You need to stay close during this transition so that you avoid pitfalls along the way.
Spend time together
Make sure you spend some time together doing something outside of your home without the baby.
Have a friend or parent watch your baby and spend some quality time together doing something other than being a parent.
You need to maintain your identity aside from being a mom or a dad and by spending quality time together you can allow yourself to do this.
Remember you are still you even though your a parent now!
Keep your communication open with each other, talk about your fears and struggles.
You are a team this isn’t a one sided relationship and it needs lots and lots of listening and communication so that you don’t assume things and end up fighting.
If you had a bad day let him know about it and come up with solutions that may help make it better.
It’s okay to have a breakdown, being a mom is hard and with all of the hormones you are going to cry about things.
After my last baby, I had some rough days and on one of them, in particular, I was crying because the baby wouldn’t stop crying no matter what I did and my four year old wasn’t getting the attention he needed.
Needless to say, I called my mother in law and she and my father in law came over and helped me.
My husband came home and found me crying and overwhelmed and cheered me up.
If you need to ask for help, it’s a lot to handle some days. Your spouse may have to take a shift with the baby so that you can sleep.

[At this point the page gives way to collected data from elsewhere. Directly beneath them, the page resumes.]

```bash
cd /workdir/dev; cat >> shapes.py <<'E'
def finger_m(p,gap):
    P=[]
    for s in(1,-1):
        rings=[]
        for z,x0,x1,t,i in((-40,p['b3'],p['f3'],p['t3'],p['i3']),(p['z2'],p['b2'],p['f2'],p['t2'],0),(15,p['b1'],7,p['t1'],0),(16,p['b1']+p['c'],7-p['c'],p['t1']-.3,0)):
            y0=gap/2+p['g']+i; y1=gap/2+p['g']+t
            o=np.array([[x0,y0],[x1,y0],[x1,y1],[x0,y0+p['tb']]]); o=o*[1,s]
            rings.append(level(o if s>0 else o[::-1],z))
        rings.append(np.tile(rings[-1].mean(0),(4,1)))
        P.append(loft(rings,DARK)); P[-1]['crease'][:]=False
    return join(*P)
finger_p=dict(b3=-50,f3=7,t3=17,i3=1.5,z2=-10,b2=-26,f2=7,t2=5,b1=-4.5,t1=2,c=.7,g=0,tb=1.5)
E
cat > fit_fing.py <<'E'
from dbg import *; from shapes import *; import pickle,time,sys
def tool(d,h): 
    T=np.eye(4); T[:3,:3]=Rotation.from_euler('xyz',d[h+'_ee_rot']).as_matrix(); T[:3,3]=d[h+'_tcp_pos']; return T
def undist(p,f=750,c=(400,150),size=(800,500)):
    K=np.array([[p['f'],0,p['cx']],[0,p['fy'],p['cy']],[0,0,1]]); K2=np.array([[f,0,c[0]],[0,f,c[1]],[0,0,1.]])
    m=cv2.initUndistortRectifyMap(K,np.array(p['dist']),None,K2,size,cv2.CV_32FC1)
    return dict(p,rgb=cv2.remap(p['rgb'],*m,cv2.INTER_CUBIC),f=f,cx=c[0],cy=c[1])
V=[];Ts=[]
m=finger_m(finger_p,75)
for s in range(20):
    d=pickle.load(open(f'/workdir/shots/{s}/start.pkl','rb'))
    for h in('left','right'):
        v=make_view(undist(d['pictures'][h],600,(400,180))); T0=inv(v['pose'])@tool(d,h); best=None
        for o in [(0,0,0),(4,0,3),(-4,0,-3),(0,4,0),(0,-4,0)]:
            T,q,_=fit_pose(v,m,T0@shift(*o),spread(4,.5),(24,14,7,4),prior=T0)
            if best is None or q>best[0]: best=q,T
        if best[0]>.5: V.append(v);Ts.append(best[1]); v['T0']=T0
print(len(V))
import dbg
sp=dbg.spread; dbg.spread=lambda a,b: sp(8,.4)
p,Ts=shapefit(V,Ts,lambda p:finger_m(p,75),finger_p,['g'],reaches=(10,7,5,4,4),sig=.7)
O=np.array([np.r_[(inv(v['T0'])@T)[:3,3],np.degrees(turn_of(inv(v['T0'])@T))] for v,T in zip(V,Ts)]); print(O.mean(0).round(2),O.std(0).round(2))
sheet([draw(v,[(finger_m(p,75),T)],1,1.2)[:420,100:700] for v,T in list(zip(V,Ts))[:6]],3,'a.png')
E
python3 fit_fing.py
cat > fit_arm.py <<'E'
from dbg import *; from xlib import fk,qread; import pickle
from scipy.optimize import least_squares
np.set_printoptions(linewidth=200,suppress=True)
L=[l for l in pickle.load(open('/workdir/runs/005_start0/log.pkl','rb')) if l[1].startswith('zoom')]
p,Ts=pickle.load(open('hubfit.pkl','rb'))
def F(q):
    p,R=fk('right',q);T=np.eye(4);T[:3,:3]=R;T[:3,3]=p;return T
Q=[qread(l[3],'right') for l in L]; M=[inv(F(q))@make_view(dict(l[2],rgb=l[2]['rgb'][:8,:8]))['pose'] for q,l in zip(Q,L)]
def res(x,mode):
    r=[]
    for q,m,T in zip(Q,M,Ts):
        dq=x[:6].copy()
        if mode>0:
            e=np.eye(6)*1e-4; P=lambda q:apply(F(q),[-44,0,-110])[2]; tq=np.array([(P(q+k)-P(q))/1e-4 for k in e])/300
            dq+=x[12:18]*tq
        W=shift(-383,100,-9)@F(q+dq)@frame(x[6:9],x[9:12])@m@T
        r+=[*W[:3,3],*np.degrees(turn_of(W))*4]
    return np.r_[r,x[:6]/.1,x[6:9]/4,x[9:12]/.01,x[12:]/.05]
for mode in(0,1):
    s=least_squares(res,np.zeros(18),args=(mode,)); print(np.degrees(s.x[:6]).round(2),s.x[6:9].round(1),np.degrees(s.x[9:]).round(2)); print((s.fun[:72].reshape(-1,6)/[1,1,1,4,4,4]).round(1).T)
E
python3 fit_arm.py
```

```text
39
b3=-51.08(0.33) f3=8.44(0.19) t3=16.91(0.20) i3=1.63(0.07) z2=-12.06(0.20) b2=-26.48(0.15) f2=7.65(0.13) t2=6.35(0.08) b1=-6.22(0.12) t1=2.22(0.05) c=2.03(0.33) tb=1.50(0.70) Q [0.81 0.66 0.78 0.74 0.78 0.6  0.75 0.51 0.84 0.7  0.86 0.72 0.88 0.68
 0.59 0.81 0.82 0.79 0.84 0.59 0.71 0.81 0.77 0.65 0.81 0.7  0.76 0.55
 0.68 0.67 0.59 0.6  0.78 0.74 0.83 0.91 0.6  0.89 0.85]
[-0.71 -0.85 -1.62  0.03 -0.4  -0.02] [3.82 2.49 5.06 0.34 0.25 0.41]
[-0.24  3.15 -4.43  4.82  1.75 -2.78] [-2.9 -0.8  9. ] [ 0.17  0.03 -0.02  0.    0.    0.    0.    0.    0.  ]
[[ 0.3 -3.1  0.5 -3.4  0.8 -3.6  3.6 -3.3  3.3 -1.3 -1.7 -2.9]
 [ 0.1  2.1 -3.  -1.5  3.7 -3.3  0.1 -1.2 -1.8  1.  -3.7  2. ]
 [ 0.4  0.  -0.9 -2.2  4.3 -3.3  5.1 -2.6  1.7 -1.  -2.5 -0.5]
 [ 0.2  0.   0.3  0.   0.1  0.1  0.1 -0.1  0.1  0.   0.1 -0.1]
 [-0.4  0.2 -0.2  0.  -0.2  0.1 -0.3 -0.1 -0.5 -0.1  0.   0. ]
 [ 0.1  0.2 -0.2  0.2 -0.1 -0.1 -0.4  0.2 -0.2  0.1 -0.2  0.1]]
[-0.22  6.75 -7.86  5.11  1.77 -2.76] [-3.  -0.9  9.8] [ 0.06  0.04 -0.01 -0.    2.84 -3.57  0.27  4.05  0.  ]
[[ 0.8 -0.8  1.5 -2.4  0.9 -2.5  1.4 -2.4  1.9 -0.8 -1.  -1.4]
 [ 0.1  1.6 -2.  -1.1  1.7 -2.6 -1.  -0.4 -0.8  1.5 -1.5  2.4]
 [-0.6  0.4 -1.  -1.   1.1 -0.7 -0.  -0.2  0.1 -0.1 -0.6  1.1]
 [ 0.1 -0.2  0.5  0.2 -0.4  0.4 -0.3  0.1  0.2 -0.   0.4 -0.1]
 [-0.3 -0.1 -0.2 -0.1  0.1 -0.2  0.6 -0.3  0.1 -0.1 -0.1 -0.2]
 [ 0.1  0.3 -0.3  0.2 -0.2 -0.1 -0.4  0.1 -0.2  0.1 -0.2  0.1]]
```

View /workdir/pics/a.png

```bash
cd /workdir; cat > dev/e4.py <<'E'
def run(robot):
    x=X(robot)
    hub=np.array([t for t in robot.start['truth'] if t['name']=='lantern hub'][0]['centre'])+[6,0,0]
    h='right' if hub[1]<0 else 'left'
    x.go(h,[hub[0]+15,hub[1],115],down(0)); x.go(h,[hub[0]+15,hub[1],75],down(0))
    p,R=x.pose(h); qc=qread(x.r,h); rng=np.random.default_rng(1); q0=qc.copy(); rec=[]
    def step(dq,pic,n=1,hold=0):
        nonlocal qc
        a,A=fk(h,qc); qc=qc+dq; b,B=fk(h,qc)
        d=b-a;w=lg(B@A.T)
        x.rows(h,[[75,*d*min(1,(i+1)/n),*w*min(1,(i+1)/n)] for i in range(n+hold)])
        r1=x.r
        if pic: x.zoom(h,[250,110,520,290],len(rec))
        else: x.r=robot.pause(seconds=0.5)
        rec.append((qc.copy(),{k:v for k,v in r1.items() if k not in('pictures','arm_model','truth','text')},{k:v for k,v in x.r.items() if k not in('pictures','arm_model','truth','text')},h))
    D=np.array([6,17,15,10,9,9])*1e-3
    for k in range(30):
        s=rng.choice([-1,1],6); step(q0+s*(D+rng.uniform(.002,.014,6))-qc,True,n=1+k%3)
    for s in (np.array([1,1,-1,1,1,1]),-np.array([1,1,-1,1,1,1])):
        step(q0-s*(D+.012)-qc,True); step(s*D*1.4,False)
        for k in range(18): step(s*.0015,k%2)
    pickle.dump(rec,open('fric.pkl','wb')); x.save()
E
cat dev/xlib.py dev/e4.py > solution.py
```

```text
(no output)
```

You can share the responsibility of caring for your newborn because it took both of you to make them and it shouldn’t all be on you.
The only way this can work is by talking about it and letting your husband know you need help.
Men don’t always get it, they don’t have the same mindset that we do!
Go over parenting goals
Make sure you talk about parenting and what you see as far as disciplining your kids and goals you have.
Do you want them limited on watching tv? When do you want them going to school? Are you going to be a stay at home parent or go back to work?
These are all things that couples seem to argue over at one point or another.
Do something special for each other
This is one that is super important to do but one that will help your relationship!
Cook your spouse a meal that they really love or surprise them with something unexpected that you know they would like.
Write little love notes and put it in their lunch or even a letter to them about how much you love and appreciate them.
By doing these few things here and there you will find that you get closer as a couple and you both feel appreciated and loved.
My husband and I do this and it has brought us a lot closer as a couple and we don’t fight about stupid things.
Final Thoughts On Relationship problems after baby
One of the most important things to remember about being together is putting each other first before your kids.
I know that sounds odd and goes against how a lot of moms feel but it makes everything work better doing things this way.
You are the foundation of everything your children learn and if that isn’t strong they will get hurt in the long run.
Being a parent is hard work but you don’t have to do it alone, when you can work together it helps everything go smoother and you will be less frustrated with your spouse and your children.